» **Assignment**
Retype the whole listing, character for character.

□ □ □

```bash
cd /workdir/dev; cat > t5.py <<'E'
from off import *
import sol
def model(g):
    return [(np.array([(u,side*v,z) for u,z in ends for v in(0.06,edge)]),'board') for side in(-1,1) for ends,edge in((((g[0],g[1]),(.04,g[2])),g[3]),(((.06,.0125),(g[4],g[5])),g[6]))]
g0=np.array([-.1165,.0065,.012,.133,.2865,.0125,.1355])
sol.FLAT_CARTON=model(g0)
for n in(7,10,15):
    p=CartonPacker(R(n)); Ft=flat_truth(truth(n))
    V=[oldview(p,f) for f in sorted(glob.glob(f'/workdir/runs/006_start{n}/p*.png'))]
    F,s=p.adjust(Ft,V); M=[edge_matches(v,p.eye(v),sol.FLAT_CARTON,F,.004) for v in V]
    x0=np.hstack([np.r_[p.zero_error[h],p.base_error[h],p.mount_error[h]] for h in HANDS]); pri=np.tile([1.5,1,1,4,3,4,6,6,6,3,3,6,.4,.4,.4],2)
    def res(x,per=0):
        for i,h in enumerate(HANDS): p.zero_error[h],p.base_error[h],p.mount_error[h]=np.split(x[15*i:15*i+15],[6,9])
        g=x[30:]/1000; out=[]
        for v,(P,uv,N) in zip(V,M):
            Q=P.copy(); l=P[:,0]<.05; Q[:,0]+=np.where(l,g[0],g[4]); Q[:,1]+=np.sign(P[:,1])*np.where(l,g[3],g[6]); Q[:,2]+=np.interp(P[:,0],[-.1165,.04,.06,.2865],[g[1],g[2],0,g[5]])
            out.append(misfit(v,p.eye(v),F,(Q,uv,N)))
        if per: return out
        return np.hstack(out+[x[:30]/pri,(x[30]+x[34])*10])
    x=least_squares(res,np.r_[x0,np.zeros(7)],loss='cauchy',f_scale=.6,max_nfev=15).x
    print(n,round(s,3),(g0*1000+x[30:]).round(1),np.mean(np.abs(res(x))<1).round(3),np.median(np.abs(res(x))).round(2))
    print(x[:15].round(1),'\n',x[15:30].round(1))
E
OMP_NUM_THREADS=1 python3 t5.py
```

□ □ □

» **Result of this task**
```bash
cd /workdir/dev; cat > t5.py <<'E'
from off import *
import sol
def model(g):
    return [(np.array([(u,side*v,z) for u,z in ends for v in(0.06,edge)]),'board') for side in(-1,1) for ends,edge in((((g[0],g[1]),(.04,g[2])),g[3]),(((.06,.0125),(g[4],g[5])),g[6]))]
g0=np.array([-.1165,.0065,.012,.133,.2865,.0125,.1355])
sol.FLAT_CARTON=model(g0)
for n in(7,10,15):
    p=CartonPacker(R(n)); Ft=flat_truth(truth(n))
    V=[oldview(p,f) for f in sorted(glob.glob(f'/workdir/runs/006_start{n}/p*.png'))]
    F,s=p.adjust(Ft,V); M=[edge_matches(v,p.eye(v),sol.FLAT_CARTON,F,.004) for v in V]
    x0=np.hstack([np.r_[p.zero_error[h],p.base_error[h],p.mount_error[h]] for h in HANDS]); pri=np.tile([1.5,1,1,4,3,4,6,6,6,3,3,6,.4,.4,.4],2)
    def res(x,per=0):
        for i,h in enumerate(HANDS): p.zero_error[h],p.base_error[h],p.mount_error[h]=np.split(x[15*i:15*i+15],[6,9])
        g=x[30:]/1000; out=[]
        for v,(P,uv,N) in zip(V,M):
            Q=P.copy(); l=P[:,0]<.05; Q[:,0]+=np.where(l,g[0],g[4]); Q[:,1]+=np.sign(P[:,1])*np.where(l,g[3],g[6]); Q[:,2]+=np.interp(P[:,0],[-.1165,.04,.06,.2865],[g[1],g[2],0,g[5]])
            out.append(misfit(v,p.eye(v),F,(Q,uv,N)))
        if per: return out
        return np.hstack(out+[x[:30]/pri,(x[30]+x[34])*10])
    x=least_squares(res,np.r_[x0,np.zeros(7)],loss='cauchy',f_scale=.6,max_nfev=15).x
    print(n,round(s,3),(g0*1000+x[30:]).round(1),np.mean(np.abs(res(x))<1).round(3),np.median(np.abs(res(x))).round(2))
    print(x[:15].round(1),'\n',x[15:30].round(1))
E
OMP_NUM_THREADS=1 python3 t5.py
```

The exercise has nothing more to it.